Just as she reached the door, a noise, which seemed to come from the east wing at the opposite end of the house, caused her to turn her head quickly. There was no light in the corridor, so that she could see nothing. Her first idea was that burglars had got into the house, and she was on the point of running back to rouse her mother, and give the alarm, when she heard the unlocking of a door. It then flashed into her mind that it was, perhaps, Stelfox coming out of the east wing that had attracted her attention. Being determined to find out which of these two surmises was correct, and not wishing to alarm the household without cause, she went to the end of the corridor, without, however, venturing too near the spot whence the noise came. Chris was not particularly courageous, and the fear of meeting a real live burglar, caused her to tremble from head to foot. The noise went on all the time, until she reached the railing which surrounded the well of the staircase, and from here she could see a dark mass, which might have been anything, but which must, she supposed, be a human being, disappearing out of her sight from the bottom of the staircase into the hall. That was all she could see; and as she still leaned over the railing, the last sound died away, without her being able to tell whether the figure she had seen had left the house or not.

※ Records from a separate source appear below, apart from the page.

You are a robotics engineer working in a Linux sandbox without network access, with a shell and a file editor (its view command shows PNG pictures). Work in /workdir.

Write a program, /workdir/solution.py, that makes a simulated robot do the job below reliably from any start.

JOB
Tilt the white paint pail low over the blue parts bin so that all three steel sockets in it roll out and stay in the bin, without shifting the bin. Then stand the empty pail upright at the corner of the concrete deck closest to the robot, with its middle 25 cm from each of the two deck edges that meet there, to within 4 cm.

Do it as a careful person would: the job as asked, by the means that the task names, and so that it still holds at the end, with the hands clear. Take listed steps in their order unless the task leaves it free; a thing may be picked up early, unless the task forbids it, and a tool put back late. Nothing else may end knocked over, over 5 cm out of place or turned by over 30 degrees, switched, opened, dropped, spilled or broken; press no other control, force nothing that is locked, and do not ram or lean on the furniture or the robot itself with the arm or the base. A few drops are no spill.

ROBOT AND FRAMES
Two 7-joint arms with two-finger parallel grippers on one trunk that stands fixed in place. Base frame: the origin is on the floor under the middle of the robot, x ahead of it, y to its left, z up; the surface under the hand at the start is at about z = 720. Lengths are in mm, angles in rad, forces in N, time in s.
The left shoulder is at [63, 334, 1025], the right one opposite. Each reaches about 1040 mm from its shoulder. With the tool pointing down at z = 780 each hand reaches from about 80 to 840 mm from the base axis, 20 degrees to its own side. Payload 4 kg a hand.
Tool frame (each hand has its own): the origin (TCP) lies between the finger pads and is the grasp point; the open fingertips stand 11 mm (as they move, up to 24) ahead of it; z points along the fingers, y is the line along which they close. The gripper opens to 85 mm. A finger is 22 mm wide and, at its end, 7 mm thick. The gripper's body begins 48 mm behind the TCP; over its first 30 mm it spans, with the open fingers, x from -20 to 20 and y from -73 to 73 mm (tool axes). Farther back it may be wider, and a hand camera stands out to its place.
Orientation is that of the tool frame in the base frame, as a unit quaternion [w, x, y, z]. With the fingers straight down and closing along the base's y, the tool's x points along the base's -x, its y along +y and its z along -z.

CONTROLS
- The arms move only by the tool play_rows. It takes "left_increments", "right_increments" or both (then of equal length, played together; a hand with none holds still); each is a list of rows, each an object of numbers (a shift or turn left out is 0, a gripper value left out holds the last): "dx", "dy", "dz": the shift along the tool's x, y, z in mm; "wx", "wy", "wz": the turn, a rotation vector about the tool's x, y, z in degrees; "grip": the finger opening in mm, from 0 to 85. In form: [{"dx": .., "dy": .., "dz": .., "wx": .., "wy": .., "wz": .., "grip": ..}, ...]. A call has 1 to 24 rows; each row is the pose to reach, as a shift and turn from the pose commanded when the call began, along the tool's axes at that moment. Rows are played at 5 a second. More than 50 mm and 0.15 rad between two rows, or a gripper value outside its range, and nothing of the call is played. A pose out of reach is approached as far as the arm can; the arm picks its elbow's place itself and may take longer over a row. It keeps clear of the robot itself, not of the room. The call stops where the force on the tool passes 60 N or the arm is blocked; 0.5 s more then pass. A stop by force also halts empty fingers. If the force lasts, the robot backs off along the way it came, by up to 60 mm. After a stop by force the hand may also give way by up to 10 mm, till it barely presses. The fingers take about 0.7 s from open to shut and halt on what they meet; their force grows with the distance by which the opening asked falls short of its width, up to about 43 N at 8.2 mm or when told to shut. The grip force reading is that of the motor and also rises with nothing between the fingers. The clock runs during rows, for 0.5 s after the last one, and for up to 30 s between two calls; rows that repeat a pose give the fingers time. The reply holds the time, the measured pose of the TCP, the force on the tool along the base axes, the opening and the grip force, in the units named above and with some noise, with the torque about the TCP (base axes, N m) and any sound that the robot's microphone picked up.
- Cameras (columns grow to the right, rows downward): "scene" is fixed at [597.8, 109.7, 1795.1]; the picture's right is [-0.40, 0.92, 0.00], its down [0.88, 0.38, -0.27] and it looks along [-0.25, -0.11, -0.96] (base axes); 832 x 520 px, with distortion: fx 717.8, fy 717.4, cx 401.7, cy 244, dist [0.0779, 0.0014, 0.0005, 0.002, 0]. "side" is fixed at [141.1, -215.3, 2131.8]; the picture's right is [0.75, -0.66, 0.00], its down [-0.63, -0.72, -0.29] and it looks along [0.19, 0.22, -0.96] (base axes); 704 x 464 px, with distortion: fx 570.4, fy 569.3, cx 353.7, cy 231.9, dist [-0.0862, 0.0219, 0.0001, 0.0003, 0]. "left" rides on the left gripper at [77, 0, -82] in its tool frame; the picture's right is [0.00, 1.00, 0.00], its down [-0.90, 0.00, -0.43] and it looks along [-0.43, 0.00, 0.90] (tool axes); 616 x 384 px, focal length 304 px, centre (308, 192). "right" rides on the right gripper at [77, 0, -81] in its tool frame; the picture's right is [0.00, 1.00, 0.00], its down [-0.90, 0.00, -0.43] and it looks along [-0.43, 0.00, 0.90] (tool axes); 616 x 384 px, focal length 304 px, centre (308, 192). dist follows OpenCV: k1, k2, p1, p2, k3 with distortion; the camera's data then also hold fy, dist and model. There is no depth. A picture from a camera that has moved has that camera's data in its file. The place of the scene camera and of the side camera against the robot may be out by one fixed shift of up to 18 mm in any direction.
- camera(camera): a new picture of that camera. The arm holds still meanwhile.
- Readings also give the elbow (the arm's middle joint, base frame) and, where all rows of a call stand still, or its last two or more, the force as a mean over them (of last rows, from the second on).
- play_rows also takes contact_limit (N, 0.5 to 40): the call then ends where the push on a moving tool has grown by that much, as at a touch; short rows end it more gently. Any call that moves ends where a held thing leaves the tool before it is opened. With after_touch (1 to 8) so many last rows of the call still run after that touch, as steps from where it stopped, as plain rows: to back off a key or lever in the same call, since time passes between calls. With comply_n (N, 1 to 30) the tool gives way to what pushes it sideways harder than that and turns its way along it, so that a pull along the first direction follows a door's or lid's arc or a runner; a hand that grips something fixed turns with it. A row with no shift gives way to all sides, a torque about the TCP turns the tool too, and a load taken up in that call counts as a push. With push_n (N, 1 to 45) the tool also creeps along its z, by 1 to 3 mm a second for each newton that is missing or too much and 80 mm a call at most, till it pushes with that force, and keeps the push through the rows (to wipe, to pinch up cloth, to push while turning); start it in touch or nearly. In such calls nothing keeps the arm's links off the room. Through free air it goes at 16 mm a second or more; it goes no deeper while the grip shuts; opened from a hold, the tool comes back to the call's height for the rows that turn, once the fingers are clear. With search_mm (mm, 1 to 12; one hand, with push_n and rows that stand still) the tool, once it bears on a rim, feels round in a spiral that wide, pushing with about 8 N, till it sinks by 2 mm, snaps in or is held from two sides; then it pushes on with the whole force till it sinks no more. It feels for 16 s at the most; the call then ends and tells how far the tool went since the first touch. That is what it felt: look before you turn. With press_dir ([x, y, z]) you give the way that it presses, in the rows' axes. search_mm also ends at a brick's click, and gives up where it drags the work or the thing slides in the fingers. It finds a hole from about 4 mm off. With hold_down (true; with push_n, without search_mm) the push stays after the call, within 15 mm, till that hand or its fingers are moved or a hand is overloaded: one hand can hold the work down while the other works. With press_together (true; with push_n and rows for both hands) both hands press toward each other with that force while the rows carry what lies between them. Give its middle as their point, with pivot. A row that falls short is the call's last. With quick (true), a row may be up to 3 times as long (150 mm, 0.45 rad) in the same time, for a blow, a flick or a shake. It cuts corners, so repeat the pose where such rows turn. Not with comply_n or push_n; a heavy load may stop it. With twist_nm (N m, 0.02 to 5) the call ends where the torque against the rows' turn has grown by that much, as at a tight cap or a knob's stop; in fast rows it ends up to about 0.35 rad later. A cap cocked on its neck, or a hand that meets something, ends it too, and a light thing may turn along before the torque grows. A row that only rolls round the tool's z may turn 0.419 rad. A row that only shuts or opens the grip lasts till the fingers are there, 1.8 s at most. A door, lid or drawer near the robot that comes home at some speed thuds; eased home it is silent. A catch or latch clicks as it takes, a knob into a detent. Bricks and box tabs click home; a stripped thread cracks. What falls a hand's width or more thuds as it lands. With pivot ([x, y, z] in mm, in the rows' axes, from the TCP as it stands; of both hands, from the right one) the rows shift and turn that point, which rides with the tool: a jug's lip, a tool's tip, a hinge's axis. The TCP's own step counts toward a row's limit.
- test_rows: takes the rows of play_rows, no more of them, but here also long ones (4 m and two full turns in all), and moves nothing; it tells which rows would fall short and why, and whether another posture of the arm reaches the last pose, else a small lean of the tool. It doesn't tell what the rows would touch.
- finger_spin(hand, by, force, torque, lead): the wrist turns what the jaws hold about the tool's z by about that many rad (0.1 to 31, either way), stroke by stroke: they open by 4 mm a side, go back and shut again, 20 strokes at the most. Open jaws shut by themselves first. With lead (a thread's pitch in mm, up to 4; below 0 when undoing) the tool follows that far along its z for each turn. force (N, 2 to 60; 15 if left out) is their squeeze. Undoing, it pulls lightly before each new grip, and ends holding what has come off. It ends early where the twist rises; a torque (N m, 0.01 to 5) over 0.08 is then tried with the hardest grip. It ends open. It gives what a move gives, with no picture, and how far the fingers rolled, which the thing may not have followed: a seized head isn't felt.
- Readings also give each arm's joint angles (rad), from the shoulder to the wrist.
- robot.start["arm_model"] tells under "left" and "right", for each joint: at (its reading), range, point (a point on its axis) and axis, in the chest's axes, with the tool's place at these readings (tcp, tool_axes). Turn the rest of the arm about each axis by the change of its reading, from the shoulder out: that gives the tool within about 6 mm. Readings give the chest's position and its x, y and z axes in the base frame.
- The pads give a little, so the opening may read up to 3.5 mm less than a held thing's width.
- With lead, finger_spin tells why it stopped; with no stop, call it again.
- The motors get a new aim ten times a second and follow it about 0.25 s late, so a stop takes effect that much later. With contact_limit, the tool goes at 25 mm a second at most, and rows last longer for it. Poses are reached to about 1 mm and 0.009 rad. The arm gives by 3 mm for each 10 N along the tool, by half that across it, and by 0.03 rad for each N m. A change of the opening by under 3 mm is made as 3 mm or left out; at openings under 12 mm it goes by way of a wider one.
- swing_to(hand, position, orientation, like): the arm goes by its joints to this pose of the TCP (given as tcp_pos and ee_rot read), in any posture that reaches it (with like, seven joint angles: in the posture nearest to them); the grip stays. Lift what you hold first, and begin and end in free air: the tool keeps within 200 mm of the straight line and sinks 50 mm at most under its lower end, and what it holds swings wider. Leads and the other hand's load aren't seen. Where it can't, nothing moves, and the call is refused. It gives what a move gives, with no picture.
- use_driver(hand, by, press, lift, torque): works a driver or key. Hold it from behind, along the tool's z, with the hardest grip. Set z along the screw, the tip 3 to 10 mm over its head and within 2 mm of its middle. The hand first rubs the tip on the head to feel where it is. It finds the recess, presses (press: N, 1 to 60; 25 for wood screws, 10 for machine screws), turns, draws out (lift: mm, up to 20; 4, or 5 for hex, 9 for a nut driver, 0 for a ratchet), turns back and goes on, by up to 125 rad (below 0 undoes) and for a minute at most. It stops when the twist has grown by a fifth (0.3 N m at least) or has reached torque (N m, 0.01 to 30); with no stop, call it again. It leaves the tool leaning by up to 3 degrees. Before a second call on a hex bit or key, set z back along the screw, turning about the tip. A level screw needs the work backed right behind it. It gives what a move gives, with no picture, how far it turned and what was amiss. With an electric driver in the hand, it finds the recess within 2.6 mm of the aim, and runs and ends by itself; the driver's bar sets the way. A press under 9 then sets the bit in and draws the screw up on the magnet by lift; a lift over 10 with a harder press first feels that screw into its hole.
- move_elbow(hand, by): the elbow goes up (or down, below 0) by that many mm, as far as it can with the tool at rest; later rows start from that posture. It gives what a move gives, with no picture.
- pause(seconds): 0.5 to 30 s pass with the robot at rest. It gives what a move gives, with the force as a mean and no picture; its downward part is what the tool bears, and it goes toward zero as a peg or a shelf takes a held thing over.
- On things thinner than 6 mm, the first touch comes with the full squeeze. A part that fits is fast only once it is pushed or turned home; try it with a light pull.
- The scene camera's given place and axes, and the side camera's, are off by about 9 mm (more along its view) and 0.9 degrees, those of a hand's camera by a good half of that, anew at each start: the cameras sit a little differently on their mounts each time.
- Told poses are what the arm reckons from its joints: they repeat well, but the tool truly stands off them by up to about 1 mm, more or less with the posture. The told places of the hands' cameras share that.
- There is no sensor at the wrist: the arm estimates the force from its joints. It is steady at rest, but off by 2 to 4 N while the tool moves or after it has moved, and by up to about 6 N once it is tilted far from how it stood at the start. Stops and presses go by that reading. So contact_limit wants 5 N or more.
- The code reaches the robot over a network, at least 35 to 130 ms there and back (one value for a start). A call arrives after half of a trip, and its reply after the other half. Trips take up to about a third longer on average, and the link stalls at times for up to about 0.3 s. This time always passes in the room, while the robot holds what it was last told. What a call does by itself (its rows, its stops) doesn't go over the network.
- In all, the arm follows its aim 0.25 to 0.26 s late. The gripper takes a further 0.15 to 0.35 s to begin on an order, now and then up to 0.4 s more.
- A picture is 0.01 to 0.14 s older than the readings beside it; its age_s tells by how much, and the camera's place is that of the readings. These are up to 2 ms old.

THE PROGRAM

For a few moments she was absolutely paralysed with terror, and remained quite still in the cold, not daring to move, or to cry out, afraid even to turn round, lest she should find the hand of a burglar laid upon her mouth. At last, however, as she heard nothing more, she began slowly to recover her wits, and to wonder what it was she had seen, what she should do, and whether she was not making a great fuss about nothing.

Then followed shame at her own alarm, until at last she went back along the corridor, telling herself that the cause of her fright must have been a visit paid by Stelfox to his charge in the east wing. Of course, it might have been a burglar that she had seen, but then, on the other hand, it seemed more likely that it was not, for burglars usually find out, before entering a house, in what part of it the most valuable portable property is kept, and it was certainly not kept in the east wing.

So Chris, reassured, went into the Chinese-room, though not without a feeling that this was an exceedingly daring thing for her to do, after the fright she had had.

She had chosen her book, and was opening the door, when, her ears being more on the alert than usual, she heard another unusual noise, proceeding this time from the outside of the house. Kneeling upon the ottoman under the window at the west end of the corridor, she looked out, and saw to her horror a man staggering along across the grass in the direction of the sea, with a shapeless mass hanging over his shoulder; and as this shapeless mass defined itself, when her eyes became accustomed to the gloom, she saw that it was the body of a man.